Sutter’s blood pressure was starting to creep. “Right, Trey, so stop dickin’ with me and tell me what this is really all about.”
Trey nodded again, sticking to analogies. “Let’s go one further, okay? Let’s just say we’d killed those two losers in the Hummer. They kill innocent people with the drugs they sell. We know they’re guilty. Sure, the Constitution ‘n’ all says they’re innocent until proven guilty in court, but—shit, Chief—we saw it with our own eyes. We don’t need no judge to tell us. Those guys sell hard drugs, and folks eventually die from those same drugs. So say we killed ‘em to boot. That’s against the letter a’ the law, too. But what about the common man’s law? It ain’t that big a deal, right? We killed a couple of killers and the world’s a better place for it. Right?”
Sutter’s eyes shone hard on Trey. “What the fuck are you tryin’ to tell me?”
“What Trey’s trying to relate to you, Chief,” Gordon Felps stood up and said, “is that we’re all trying to make Agan’s Point a better place, while we’re serving our own better interests at the same time.”
“The Squatters,” Sutter cr
oaked.
“Yes, Chief. They’re a negative element, and they need to go. I won’t lie to you. I want them gone so that I can make a lot of money by turning Agan’s Point into the clean, upscale community it deserves to be. Trey wants them gone so that he can benefit financially as well. The Squatters are slowly sliding away from acceptable levels of morality. They’re getting Into the drug trade themselves, which can only be bad for Agan’s Point. If the Squatters leave, then Judy Parker will sell the land to me and we can get on with the business of progress.”
“What Mr. Felps is sayin’, Chief,” Trey spoke up, “is that we want the Squatters gone . . . so we’re helpin’ ’em along.”
The silence seemed to tick along with the darkness, and with Sutter’s contemplations. “Helping ’em . . . along.”
“That’s right,” Felps continued in a monotone. “We knew that the Hilds were selling hard drugs, so I paid Junior Caudill to kill them, and to make it appear to be part of a turf-war scenario.”
“He jazzed up the facts,” Trey added. “To make it look more convincing to the state cops.”
“And then I paid Ricky Caudill to burn down the Ealds’ shack, because we also had it on good authority that they were running a meth lab out of it. Dwayne, too, by the way. He was the first contractor on my payroll. He killed about a half dozen Squatters who we also knew were working drugs.”
Sutter stood stock-still. Now it was all unfolding before his face and his very life. “Ah, and you say you knew that these Squatters were into drugs, so you were takin’ the law into your own hands by killin’ ’em. To make Agan’s Point a better place.”
“Yes,” Felps said. “And to serve our own gain.”

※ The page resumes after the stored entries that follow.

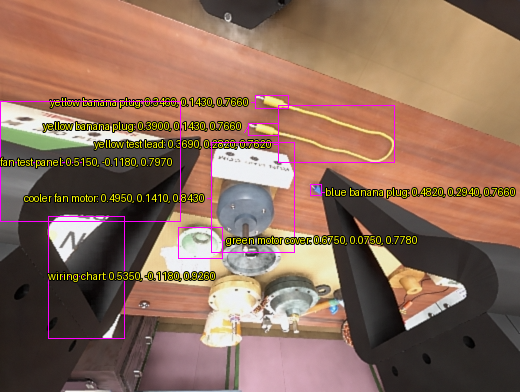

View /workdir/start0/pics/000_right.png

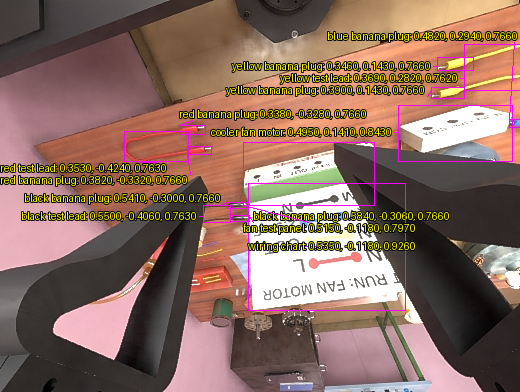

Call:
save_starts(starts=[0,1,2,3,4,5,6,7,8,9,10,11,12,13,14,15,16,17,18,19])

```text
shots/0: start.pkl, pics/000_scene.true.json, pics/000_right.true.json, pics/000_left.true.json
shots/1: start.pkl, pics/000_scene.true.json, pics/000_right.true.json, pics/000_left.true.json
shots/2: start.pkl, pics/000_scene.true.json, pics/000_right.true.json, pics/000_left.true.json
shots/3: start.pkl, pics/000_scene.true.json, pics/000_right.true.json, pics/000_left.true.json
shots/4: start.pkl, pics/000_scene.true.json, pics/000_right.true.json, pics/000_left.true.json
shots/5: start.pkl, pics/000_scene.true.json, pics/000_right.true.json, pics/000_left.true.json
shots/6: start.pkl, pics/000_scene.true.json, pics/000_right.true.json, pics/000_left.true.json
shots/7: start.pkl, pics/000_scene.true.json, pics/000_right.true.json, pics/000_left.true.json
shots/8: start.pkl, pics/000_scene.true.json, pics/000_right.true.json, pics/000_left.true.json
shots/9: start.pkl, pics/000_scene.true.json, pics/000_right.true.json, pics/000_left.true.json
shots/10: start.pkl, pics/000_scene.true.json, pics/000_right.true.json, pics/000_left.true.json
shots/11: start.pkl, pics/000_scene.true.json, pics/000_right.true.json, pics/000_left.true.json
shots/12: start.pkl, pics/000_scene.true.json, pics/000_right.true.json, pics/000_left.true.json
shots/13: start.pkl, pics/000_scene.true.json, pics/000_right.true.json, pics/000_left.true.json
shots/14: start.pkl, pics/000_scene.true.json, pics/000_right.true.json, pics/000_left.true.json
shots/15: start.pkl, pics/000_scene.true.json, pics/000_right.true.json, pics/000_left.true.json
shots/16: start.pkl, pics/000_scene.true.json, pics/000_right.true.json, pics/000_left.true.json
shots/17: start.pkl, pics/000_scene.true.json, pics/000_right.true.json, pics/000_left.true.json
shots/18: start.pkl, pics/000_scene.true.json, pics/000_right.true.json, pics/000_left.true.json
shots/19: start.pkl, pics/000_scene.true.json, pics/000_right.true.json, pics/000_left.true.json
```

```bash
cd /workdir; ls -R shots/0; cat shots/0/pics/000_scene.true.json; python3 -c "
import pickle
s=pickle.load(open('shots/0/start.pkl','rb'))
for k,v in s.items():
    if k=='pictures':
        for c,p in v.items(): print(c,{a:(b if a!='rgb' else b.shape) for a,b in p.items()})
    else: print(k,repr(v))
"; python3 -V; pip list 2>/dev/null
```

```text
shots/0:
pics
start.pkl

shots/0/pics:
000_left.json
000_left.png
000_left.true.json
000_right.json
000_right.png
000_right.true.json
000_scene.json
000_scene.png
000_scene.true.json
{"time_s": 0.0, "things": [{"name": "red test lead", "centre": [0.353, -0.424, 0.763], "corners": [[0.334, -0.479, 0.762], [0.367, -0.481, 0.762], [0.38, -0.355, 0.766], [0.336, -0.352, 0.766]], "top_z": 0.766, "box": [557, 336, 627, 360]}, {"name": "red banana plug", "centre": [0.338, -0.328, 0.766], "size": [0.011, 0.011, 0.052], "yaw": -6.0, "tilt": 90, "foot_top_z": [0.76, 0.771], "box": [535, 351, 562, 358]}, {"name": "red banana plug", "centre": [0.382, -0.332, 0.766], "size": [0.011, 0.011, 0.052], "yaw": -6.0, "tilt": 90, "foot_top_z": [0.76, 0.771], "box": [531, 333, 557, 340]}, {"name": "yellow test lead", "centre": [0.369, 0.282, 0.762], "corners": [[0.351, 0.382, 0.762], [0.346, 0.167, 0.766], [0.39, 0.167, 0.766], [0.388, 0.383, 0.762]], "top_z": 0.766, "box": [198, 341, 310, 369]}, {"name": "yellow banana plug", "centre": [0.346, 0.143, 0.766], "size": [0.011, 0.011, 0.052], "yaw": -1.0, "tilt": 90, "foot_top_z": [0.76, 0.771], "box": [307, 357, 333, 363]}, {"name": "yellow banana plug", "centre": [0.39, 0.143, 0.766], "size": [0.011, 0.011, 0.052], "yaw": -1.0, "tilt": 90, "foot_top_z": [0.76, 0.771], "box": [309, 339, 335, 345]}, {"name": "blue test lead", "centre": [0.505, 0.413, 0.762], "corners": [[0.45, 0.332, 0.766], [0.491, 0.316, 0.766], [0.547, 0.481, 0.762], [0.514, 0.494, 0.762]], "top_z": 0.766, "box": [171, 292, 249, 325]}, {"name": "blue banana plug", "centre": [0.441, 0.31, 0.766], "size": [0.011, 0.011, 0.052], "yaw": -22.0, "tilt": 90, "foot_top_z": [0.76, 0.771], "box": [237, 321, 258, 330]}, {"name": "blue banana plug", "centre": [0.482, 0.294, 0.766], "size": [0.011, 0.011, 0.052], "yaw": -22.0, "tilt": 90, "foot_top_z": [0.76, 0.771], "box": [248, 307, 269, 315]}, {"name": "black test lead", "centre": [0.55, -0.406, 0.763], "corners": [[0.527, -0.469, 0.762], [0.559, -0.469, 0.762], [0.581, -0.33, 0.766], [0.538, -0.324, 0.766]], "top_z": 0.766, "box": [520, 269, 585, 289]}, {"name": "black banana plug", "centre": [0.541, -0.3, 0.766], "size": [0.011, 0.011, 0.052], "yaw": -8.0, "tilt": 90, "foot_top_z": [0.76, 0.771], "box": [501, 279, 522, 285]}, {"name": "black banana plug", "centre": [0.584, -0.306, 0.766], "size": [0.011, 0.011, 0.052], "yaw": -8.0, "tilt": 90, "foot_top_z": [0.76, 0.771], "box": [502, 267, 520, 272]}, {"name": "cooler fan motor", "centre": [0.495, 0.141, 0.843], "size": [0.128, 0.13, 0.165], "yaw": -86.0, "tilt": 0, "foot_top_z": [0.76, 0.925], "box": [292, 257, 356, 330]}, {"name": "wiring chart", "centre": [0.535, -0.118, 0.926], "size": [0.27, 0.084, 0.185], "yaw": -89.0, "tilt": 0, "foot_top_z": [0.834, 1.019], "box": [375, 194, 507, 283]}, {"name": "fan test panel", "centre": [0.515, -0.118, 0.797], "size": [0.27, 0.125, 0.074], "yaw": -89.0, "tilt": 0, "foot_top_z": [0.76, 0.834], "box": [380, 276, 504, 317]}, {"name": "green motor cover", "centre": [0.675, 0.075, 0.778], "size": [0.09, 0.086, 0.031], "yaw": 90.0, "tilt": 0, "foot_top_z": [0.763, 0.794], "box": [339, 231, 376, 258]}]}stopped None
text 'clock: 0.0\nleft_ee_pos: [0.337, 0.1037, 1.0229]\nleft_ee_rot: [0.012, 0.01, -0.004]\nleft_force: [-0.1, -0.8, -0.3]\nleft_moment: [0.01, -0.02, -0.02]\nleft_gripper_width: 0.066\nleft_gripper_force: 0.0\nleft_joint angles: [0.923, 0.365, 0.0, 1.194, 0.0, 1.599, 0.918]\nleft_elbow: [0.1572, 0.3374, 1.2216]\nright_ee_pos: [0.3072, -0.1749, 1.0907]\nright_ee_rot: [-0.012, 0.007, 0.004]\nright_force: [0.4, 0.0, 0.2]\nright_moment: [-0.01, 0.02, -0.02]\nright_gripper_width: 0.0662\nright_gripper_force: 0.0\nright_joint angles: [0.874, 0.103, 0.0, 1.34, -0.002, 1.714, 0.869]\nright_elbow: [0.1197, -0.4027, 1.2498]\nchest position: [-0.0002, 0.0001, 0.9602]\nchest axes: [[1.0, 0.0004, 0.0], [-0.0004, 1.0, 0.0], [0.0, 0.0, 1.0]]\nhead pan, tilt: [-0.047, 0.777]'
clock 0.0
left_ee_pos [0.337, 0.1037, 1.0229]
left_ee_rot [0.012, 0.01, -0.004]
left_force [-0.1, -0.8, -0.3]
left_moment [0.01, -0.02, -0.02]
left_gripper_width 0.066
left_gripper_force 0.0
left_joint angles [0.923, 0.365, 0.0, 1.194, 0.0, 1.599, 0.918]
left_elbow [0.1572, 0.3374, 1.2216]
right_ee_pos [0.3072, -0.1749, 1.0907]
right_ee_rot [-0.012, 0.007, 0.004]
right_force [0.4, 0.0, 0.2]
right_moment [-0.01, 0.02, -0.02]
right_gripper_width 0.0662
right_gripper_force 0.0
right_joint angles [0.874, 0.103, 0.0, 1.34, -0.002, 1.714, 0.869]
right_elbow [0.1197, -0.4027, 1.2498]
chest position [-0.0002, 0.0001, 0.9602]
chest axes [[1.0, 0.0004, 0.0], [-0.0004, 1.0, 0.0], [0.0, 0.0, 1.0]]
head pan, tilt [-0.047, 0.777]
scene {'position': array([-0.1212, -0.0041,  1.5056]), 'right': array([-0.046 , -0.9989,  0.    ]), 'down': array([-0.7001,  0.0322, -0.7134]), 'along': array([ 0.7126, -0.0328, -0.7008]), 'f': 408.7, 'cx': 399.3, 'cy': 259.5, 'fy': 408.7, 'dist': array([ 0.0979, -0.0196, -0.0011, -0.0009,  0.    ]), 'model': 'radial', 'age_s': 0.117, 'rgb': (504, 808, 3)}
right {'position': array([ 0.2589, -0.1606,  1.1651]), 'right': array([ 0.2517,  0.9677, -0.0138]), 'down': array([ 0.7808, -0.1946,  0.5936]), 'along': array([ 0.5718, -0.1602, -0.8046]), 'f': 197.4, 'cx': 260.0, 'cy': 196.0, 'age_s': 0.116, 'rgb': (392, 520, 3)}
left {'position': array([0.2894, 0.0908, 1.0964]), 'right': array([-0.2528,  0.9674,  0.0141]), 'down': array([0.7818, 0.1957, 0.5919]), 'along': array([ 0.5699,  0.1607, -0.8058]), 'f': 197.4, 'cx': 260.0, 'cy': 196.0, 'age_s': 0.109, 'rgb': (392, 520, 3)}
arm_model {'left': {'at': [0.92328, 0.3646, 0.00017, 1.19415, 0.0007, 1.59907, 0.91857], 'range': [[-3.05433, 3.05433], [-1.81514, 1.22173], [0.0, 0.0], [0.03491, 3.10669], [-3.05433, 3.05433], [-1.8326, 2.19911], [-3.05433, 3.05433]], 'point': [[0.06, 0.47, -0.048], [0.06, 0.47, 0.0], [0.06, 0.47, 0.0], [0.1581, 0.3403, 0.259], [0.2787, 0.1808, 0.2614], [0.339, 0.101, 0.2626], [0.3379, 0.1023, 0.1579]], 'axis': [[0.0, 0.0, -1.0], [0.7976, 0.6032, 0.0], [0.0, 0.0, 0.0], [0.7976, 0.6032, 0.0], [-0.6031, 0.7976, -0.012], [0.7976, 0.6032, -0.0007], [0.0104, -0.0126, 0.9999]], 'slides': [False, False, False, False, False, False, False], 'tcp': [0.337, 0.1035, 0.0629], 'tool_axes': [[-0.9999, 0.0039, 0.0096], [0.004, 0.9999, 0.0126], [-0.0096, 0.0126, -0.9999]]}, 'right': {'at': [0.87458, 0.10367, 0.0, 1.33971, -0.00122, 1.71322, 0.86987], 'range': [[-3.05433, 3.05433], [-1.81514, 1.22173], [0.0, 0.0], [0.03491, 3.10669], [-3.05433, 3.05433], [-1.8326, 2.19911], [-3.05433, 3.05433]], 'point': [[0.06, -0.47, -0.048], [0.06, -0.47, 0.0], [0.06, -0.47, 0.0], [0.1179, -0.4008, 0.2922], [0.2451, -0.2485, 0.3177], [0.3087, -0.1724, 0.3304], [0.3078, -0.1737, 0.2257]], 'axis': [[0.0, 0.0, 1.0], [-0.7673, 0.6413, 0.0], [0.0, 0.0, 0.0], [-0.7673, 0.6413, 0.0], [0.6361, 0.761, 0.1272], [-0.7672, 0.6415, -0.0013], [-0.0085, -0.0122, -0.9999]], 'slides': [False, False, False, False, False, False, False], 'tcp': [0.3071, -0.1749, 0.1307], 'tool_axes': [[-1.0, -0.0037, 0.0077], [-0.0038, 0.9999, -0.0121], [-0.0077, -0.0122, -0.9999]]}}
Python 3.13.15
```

“So how did you know the Hilds ‘n’ the Ealds were into meth?”
“Street intelligence, Chief Sutter. The best kind, which, as a police officer yourself, you already know.”
“I’d been hearin’ about it for a while, Chief,” Trey said.
“Hearin’ about it from who?”
“State cops here ‘n’ there, and county. Plus just bits ‘n’ pieces I’d been hearin’ on the job. It’s all legit, boss. We wouldn’t have done it if we hadn’t known it was rock-solid.”